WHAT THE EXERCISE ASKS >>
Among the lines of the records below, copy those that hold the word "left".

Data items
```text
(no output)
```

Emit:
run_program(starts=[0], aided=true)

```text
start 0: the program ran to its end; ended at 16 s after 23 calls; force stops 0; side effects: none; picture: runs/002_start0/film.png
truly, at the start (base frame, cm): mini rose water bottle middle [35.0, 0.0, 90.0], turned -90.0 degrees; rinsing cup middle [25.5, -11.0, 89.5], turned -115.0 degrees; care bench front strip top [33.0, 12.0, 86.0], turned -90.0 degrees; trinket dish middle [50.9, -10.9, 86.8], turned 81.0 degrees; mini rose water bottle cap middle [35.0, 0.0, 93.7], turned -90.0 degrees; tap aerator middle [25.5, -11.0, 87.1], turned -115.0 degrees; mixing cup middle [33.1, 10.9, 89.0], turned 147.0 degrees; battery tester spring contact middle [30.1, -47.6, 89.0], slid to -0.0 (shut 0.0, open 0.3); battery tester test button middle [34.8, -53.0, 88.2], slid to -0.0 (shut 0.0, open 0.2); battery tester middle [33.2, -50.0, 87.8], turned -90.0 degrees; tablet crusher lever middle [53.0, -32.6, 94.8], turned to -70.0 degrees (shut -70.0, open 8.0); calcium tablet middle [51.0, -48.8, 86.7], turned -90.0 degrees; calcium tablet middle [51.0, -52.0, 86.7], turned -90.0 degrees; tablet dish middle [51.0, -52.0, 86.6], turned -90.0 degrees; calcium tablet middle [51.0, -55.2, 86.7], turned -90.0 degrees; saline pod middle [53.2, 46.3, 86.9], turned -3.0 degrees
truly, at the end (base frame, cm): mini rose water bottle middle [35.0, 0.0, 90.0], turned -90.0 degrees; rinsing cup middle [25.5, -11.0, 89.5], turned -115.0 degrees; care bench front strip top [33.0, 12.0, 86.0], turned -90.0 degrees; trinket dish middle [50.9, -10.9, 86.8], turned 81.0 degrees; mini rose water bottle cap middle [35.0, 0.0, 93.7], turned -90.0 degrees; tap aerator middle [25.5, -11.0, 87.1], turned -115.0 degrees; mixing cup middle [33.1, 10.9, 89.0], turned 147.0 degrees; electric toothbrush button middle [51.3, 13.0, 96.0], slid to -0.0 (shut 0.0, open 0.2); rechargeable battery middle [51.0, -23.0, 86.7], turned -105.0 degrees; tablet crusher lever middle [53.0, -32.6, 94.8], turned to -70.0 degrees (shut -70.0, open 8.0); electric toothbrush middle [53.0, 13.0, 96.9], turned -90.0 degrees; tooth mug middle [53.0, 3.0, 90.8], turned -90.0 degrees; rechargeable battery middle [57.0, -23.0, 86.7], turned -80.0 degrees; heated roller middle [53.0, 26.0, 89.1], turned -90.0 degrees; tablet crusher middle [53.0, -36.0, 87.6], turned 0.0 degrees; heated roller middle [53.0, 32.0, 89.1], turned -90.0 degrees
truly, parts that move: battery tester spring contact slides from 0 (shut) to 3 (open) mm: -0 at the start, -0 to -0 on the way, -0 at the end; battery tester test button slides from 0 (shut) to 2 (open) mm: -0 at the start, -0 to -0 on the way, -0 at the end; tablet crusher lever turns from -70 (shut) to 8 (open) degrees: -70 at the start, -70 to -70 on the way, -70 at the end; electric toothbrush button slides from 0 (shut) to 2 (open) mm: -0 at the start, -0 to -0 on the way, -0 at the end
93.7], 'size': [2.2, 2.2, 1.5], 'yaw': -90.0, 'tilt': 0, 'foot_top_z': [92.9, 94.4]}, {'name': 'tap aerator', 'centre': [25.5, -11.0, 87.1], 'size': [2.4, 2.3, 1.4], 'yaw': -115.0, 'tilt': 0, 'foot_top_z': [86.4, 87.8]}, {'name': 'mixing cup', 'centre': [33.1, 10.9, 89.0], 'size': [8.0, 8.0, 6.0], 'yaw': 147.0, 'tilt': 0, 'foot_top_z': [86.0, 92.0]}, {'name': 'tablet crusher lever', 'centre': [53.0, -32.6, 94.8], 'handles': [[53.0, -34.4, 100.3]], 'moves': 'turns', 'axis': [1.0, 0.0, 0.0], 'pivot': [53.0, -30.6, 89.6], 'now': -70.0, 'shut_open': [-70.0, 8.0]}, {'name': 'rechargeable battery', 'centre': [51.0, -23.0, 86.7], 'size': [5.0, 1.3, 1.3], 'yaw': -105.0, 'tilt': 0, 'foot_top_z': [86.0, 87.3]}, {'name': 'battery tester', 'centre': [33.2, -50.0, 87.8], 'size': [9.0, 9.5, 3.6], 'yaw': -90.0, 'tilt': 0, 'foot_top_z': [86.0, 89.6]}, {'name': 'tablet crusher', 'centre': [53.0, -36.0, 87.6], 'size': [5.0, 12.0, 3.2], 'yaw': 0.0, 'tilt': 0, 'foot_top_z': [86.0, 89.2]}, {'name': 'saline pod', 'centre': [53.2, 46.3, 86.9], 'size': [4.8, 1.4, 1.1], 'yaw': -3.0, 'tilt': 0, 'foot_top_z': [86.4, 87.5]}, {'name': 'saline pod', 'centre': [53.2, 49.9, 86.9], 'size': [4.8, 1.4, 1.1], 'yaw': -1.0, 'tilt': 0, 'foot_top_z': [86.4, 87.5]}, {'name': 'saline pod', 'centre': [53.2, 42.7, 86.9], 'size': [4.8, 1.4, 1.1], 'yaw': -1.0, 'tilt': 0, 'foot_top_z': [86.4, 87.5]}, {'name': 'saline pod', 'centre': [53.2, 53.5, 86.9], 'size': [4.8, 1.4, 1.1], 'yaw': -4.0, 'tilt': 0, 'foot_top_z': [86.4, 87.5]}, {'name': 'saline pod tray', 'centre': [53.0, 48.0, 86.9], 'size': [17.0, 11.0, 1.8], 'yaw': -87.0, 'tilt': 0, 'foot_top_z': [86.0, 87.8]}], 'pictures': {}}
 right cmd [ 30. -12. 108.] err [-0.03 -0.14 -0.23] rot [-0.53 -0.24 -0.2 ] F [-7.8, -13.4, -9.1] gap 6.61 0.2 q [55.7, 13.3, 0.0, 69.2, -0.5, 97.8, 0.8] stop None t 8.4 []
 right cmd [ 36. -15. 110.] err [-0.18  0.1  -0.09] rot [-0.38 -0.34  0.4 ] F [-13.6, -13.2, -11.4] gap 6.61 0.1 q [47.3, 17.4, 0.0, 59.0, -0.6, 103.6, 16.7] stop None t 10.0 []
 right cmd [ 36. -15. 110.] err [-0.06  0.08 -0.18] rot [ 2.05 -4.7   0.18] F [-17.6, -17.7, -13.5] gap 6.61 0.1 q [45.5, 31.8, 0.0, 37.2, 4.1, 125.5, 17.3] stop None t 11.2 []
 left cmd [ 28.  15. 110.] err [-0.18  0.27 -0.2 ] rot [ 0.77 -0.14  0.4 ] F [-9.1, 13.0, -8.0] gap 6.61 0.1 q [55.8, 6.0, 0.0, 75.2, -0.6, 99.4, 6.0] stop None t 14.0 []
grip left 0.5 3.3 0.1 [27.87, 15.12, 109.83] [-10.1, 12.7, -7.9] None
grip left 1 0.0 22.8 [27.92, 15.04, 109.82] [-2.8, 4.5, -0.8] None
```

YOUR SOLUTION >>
 left cmd [ 28.  15. 110.] err [-0.18  0.27 -0.2 ] rot [ 0.77 -0.14  0.4 ] F [-9.1, 13.0, -8.0] gap 6.61 0.1 q [55.8, 6.0, 0.0, 75.2, -0.6, 99.4, 6.0] stop None t 14.0 []
grip left 0.5 3.3 0.1 [27.87, 15.12, 109.83] [-10.1, 12.7, -7.9] None
grip left 1 0.0 22.8 [27.92, 15.04, 109.82] [-2.8, 4.5, -0.8] None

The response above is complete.